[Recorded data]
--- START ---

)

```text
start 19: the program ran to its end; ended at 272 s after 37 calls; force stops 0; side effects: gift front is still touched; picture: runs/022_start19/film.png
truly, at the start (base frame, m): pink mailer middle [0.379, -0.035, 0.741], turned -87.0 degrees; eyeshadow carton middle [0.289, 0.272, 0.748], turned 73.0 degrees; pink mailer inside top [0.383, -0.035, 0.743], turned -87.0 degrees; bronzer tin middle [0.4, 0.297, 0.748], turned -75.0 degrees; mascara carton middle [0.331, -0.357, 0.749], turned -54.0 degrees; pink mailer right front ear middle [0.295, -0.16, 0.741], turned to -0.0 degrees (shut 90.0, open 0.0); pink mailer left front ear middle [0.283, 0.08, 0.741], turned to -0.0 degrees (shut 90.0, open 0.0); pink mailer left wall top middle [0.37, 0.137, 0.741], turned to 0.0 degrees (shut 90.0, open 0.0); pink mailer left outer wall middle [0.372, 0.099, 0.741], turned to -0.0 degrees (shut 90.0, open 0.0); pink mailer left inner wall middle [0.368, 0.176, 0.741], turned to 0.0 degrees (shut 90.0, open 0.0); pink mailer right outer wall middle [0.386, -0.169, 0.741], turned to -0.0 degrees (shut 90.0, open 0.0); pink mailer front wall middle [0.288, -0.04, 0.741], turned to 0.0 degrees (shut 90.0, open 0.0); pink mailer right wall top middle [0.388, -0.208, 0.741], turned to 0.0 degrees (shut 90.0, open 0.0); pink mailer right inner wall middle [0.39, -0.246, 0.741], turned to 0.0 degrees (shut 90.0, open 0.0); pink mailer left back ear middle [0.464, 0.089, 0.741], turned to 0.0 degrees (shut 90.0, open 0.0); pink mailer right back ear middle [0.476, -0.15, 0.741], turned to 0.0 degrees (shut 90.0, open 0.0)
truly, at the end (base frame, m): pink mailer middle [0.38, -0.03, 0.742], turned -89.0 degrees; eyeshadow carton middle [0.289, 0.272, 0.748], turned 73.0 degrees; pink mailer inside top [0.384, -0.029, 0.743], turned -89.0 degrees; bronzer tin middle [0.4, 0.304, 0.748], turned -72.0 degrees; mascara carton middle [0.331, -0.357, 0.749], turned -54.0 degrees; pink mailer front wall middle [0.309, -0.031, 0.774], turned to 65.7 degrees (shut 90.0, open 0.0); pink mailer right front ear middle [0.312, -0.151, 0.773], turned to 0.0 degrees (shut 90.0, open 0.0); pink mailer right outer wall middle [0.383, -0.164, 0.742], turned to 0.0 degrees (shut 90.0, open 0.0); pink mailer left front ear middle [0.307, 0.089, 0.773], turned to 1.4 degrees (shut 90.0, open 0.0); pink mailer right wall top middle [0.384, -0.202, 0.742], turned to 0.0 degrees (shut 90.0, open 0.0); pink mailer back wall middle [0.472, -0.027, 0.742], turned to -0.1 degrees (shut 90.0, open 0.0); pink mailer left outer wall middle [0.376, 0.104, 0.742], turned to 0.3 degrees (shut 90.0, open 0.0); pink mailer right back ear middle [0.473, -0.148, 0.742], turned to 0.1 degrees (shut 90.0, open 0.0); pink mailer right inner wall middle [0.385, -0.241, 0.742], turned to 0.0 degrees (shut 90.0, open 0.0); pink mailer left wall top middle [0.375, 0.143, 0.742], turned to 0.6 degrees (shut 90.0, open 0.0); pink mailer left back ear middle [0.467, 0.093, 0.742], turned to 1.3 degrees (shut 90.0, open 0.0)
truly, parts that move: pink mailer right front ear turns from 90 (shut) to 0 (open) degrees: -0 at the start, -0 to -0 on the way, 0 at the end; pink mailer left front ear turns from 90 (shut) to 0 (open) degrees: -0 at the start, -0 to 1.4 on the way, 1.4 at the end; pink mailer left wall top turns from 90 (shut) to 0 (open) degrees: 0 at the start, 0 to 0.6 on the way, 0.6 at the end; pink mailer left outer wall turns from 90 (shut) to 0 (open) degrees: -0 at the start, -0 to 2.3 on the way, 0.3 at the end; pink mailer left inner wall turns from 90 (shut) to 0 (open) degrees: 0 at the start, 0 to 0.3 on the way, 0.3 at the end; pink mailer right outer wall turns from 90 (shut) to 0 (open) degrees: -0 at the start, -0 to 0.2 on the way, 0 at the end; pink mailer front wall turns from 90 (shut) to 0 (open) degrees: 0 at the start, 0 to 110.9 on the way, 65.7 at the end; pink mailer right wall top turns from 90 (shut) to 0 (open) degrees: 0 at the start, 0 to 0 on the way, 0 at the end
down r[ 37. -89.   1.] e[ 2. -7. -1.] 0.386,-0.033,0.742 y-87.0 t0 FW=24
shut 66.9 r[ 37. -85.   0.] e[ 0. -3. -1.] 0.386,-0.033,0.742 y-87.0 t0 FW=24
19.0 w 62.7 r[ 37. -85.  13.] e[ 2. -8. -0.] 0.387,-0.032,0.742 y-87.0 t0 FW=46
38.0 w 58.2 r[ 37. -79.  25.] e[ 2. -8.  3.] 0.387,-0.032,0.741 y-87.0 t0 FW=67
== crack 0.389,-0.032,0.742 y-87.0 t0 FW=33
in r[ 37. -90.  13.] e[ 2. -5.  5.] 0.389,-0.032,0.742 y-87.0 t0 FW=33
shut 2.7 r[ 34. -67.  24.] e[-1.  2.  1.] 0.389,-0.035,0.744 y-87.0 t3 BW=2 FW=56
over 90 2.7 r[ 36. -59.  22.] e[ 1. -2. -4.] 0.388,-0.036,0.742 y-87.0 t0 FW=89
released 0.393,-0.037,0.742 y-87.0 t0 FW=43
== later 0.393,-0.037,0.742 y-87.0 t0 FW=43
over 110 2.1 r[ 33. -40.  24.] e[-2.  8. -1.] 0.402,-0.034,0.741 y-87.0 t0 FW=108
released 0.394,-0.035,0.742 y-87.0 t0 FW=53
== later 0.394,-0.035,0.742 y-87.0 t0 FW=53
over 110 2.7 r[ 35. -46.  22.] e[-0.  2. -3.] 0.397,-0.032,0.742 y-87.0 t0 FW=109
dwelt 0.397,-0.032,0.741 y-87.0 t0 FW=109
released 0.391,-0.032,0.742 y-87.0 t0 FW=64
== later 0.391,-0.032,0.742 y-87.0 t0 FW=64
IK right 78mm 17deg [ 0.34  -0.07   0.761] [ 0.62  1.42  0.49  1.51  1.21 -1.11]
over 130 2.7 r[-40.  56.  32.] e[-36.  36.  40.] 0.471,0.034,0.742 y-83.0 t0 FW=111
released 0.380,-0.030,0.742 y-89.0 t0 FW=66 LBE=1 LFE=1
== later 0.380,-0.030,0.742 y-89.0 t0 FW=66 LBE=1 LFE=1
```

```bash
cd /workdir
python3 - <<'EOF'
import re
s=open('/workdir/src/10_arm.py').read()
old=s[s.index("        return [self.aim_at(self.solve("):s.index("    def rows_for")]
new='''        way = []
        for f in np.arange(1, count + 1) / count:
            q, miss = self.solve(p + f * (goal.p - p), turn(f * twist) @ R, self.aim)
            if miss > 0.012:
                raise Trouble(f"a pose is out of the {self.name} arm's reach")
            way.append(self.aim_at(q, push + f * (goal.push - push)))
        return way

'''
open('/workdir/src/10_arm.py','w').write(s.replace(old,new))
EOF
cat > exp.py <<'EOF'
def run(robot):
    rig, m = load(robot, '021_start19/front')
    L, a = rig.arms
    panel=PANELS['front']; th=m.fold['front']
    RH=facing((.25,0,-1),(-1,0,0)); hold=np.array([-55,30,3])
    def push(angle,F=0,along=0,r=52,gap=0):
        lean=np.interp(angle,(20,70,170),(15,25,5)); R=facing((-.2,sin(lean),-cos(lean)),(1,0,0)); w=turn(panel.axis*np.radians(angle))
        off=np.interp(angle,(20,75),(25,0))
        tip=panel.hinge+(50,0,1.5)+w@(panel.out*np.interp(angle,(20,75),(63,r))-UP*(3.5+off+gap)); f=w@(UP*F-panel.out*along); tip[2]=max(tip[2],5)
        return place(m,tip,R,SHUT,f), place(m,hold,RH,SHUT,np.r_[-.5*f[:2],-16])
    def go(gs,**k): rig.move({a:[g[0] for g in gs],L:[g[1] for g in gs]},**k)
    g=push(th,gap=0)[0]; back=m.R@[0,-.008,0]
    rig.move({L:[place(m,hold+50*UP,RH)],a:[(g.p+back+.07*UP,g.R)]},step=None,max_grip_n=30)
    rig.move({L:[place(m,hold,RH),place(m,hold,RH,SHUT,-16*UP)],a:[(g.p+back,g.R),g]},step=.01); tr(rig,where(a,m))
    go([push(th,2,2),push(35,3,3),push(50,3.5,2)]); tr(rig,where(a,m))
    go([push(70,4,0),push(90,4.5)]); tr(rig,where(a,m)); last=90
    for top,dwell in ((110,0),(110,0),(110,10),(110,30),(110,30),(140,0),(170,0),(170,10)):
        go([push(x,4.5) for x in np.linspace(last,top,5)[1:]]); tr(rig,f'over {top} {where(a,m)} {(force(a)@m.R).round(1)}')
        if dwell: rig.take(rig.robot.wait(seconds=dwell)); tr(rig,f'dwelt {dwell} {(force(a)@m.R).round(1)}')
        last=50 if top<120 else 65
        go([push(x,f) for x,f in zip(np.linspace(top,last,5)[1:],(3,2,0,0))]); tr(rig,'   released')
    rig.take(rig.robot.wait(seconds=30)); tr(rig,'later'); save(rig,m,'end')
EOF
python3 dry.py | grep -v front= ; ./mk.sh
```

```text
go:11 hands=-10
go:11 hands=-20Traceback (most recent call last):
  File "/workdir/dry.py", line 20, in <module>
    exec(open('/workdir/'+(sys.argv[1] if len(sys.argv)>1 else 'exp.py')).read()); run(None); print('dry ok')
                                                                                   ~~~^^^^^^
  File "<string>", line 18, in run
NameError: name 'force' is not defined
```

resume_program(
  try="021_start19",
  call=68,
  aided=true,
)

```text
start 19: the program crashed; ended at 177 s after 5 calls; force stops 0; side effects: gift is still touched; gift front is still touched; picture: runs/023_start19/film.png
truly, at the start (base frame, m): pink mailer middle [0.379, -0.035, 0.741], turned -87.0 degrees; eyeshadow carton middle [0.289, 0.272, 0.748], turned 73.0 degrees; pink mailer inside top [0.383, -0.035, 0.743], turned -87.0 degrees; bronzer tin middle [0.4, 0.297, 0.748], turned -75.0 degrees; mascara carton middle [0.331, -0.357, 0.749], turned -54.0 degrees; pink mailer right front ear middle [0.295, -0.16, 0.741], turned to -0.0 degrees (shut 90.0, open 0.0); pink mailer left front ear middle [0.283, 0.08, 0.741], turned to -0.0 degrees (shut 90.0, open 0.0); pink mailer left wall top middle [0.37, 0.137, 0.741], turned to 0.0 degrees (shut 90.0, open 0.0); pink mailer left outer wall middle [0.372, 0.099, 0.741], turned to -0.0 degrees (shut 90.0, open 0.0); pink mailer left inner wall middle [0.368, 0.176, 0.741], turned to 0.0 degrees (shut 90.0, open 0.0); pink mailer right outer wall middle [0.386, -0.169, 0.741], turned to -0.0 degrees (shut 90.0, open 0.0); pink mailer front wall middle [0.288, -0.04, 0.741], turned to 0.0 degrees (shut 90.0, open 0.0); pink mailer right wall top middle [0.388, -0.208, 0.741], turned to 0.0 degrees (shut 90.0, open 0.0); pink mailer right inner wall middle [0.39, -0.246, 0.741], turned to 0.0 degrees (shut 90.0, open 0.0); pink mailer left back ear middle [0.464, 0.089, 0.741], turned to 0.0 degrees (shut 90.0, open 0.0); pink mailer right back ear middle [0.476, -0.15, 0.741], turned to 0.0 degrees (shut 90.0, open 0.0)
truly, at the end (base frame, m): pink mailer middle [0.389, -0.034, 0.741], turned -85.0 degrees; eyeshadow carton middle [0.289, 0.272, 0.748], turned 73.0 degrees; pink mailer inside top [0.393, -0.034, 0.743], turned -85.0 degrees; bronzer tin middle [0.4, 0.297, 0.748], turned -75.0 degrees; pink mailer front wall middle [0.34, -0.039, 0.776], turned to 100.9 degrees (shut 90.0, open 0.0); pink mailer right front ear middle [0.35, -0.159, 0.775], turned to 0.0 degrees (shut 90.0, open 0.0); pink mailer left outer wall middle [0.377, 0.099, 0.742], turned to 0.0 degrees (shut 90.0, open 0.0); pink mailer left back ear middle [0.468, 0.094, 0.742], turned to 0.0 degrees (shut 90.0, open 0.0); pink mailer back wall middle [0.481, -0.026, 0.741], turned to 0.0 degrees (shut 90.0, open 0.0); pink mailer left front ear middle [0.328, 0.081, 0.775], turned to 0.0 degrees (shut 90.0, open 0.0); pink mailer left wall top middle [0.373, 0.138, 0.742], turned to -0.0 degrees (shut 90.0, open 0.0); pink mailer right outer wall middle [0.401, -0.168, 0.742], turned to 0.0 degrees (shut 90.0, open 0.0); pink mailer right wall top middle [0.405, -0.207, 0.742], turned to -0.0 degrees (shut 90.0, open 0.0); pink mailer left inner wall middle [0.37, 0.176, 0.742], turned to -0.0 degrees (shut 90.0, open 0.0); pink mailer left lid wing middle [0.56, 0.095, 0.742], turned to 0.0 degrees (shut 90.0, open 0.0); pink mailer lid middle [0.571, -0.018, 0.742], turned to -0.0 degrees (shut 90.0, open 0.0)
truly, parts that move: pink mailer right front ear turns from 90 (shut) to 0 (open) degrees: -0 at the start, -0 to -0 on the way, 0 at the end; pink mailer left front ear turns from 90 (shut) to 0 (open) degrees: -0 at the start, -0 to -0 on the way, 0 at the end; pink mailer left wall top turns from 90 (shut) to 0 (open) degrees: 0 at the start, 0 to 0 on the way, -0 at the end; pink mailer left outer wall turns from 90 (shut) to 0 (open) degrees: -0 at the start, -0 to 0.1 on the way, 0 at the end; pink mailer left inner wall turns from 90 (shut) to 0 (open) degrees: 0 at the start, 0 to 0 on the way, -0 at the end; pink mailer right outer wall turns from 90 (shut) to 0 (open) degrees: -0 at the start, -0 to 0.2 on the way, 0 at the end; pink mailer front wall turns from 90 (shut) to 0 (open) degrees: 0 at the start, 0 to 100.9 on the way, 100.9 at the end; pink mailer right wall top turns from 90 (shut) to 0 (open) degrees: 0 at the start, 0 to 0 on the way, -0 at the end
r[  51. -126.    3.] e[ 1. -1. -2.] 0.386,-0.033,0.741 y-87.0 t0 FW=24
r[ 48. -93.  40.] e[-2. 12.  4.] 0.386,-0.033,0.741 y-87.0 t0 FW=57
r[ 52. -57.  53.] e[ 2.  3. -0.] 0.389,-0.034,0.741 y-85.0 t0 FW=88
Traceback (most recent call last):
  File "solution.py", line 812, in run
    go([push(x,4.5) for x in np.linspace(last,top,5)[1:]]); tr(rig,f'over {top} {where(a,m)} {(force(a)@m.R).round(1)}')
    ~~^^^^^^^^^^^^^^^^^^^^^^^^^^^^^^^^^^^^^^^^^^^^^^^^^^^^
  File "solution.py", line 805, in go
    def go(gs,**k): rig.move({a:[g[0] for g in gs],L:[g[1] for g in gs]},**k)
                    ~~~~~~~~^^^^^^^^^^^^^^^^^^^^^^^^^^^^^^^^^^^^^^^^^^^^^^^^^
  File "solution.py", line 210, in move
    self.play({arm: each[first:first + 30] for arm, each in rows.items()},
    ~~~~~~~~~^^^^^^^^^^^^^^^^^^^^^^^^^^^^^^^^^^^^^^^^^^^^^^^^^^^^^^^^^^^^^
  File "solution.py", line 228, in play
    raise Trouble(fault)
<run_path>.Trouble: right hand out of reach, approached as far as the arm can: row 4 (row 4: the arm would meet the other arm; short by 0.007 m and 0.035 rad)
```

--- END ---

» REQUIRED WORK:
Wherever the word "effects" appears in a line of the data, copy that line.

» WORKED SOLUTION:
start 19: the program ran to its end; ended at 272 s after 37 calls; force stops 0; side effects: gift front is still touched; picture: runs/022_start19/film.png
start 19: the program crashed; ended at 177 s after 5 calls; force stops 0; side effects: gift is still touched; gift front is still touched; picture: runs/023_start19/film.png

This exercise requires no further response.